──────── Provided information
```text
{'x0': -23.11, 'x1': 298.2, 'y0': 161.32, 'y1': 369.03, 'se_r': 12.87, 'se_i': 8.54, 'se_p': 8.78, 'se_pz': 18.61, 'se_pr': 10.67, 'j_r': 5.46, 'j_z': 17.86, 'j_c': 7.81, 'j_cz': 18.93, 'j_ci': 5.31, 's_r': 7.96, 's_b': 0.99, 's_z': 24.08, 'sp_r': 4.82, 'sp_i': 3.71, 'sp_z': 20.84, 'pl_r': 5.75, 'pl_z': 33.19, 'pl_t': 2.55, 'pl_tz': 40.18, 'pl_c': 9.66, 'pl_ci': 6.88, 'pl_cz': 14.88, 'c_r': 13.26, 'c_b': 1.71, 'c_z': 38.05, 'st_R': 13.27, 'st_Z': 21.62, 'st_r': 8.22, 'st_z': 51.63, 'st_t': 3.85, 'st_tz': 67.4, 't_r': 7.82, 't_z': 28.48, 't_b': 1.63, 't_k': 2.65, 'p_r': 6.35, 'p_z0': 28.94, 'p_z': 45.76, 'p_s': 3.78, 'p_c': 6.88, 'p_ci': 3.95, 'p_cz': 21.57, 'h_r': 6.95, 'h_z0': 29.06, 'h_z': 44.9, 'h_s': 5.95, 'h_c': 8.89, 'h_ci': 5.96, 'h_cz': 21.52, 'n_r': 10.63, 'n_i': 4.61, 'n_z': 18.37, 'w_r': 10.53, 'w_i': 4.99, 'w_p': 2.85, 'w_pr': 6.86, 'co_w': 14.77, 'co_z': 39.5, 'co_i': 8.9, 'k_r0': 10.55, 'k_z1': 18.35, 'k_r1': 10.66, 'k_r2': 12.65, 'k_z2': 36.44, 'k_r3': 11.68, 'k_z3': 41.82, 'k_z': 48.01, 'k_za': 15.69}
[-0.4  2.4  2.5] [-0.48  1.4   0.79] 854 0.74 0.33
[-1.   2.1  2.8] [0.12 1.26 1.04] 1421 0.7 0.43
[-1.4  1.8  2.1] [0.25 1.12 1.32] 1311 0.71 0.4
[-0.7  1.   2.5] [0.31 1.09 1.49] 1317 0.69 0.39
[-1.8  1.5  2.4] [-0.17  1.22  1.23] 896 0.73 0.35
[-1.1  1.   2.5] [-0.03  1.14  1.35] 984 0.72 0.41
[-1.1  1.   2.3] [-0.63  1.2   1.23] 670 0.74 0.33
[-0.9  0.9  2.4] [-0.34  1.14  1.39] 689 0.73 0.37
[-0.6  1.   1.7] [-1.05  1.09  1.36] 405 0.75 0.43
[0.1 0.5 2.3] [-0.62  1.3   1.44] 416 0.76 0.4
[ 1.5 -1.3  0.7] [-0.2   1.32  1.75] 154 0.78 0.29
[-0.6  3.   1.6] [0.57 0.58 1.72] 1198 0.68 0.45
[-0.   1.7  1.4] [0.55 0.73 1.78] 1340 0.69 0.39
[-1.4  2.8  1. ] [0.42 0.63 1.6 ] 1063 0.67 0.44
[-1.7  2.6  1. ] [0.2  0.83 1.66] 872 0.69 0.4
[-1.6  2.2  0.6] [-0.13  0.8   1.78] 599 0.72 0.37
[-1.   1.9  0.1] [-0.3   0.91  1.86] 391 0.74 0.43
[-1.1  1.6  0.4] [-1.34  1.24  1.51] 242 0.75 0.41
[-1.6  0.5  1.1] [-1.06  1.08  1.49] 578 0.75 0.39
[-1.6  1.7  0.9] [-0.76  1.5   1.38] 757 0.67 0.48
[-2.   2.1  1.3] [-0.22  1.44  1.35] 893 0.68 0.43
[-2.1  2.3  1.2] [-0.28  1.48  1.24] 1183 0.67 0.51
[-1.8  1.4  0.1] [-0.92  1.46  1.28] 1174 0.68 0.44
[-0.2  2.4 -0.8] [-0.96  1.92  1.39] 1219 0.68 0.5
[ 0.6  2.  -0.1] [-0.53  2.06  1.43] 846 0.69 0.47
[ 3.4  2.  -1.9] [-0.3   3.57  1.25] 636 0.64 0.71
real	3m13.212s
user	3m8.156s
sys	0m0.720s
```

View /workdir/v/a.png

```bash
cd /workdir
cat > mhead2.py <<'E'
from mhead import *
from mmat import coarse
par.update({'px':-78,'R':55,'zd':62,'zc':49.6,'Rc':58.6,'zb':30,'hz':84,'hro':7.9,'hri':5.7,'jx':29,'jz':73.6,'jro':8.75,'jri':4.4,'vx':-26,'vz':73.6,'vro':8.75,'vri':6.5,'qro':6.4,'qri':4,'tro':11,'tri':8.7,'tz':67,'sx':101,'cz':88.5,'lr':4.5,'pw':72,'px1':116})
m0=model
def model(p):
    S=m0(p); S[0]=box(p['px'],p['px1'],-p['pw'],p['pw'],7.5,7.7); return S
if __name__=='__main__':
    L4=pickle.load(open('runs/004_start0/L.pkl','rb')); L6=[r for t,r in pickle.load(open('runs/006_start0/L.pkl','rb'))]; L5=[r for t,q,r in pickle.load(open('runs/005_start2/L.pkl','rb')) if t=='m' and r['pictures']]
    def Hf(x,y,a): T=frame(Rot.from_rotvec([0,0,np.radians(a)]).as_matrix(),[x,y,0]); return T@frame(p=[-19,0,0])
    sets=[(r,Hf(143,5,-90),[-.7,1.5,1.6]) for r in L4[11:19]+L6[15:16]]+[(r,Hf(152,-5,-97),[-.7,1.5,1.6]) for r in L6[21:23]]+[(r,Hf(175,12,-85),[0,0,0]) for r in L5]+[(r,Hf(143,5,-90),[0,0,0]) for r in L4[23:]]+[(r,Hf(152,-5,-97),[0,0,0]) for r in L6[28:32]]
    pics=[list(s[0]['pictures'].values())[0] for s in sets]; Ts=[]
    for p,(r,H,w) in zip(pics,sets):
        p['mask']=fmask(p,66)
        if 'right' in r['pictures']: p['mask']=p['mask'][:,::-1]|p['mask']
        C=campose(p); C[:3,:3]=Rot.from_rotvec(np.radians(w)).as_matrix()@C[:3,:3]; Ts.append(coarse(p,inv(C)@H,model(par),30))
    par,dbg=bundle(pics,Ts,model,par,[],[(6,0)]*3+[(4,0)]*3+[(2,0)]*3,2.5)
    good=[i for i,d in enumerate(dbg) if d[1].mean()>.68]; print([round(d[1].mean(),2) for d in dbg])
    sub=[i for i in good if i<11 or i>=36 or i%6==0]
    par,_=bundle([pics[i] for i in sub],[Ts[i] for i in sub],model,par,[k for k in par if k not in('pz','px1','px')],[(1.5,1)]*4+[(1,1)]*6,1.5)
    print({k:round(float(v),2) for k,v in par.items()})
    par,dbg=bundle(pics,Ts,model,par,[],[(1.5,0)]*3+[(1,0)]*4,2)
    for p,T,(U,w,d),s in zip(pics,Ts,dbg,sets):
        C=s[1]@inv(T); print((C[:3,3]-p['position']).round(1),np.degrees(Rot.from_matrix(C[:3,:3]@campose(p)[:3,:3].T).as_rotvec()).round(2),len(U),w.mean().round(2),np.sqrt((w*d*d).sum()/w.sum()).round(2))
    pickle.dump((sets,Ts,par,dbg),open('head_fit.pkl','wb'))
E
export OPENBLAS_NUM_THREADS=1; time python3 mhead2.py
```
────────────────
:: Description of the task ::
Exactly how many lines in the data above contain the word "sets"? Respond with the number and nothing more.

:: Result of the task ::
5